Os desenhos a lápis de Richter de 2021-2022 estão inventando um reino especial de linhas e ângulos geométricos que flutuam como a névoa mística que falham em controlar ou conter. Curiosa é a existência da geometria se fundindo com a expansividade de uma infinidade sonhadora. Este trabalho justapõe os lados racional e sensual da natureza humana. Nestes desenhos, os dois coexistem e flutuam em harmonia com uma tensão graciosa reminiscente encontrada na série Abstraktes Bild. Há beleza na tensão dos relacionamentos, um lembrete de que prosperamos no equilíbrio. Richter em 'Um Artista Além dos Ismos' (2002) disse: “Minhas obras não são apenas retóricas, exceto no sentido de que toda arte é retórica. Eu acredito na beleza.”
Comparado aos desenhos a lápis, os desenhos a tinta são mais fluidos como uma Frankenthaler. As linhas são mais estruturais e ancoram a tinta fluida, em alguns casos, assemelhando-se a entidades de outro mundo. Richter está brincando com a abstração com a sugestão mínima de espaço e possível figuração subconsciente. Comparados aos coloridos desenhos a tinta de “humor”, os desenhos a tinta preta são frescos e desconhecidos, até mesmo misteriosos. Richter explica a satisfação na busca: “É instintivo buscar por algo. A arte abstrata é inerentemente sobre a busca - e sobre não encontrar nada.”
Gerhard Richter na David Zwirner, 20th Street, Nova York, EUA de 16 de mar a 22 de abr de 2023. Vista da instalação.
Em 2020, com o início da pandemia, David Hockney começou a desenhar e pintar em um iPad. Instintivamente, ele voltou ao básico terapêutico: natureza e desenho. Muitos artistas fizeram o mesmo tipo de pausa. A mudança de Richter para desenhos em 2021-2022 estava em sintonia com uma consciência criativa coletiva. Mentes sensíveis encontram maneiras de processar e quanto menos trabalho árduo estiver envolvido, mais precioso o tempo é alocado para pensamento, contemplação, reinvenção e sobrevivência. A mudança traz transformação. Em 2023, o mundo está vendo como os artistas trabalharam durante a pausa....o silêncio....e o isolamento.

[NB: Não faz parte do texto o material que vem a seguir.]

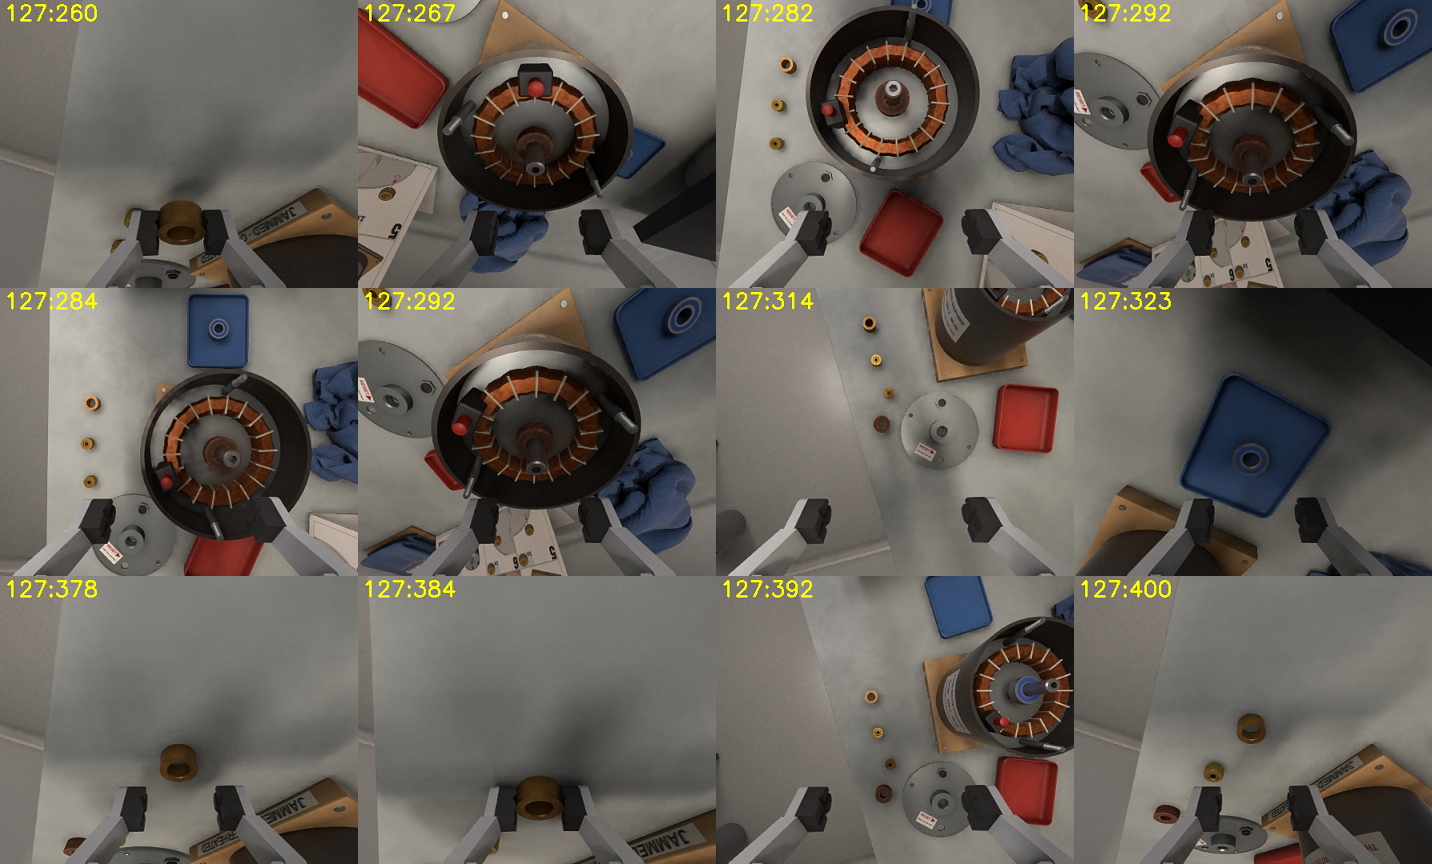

Até Richter reagiu da mesma forma que todos nós. Isso o humanizou, fez com que ele parecesse acessível, como um professor sábio. Ele nos inspirou e encorajou com sua curiosidade infantil em tempos difíceis. O mundo da arte se conformou para acomodar a mudança e as diferenças de estilo de vida. Artistas impulsionam a mudança e o ativismo. Um artista que se rebela contra sua própria prática é um artista livre. No início de sua carreira, Richter disse: “Eu pintei através de toda a história da arte em direção à abstração. Eu pintei como um louco [and] tive algum sucesso com tudo isso, ou ganhei algum respeito. Mas então eu senti que não era isso, e então eu queimei a porcaria em algum tipo de ação no pátio. E então eu comecei. Foi maravilhoso fazer algo e depois destruí-lo. Foi fazer algo e eu me senti muito livre.”
Imagem em destaque: Gerhard Richter na David Zwirner, 20th Street, Nova York, EUA de 16 de mar a 22 de abr de 2023. Vista da instalação.
Todas as imagens são utilizadas apenas para fins ilustrativos.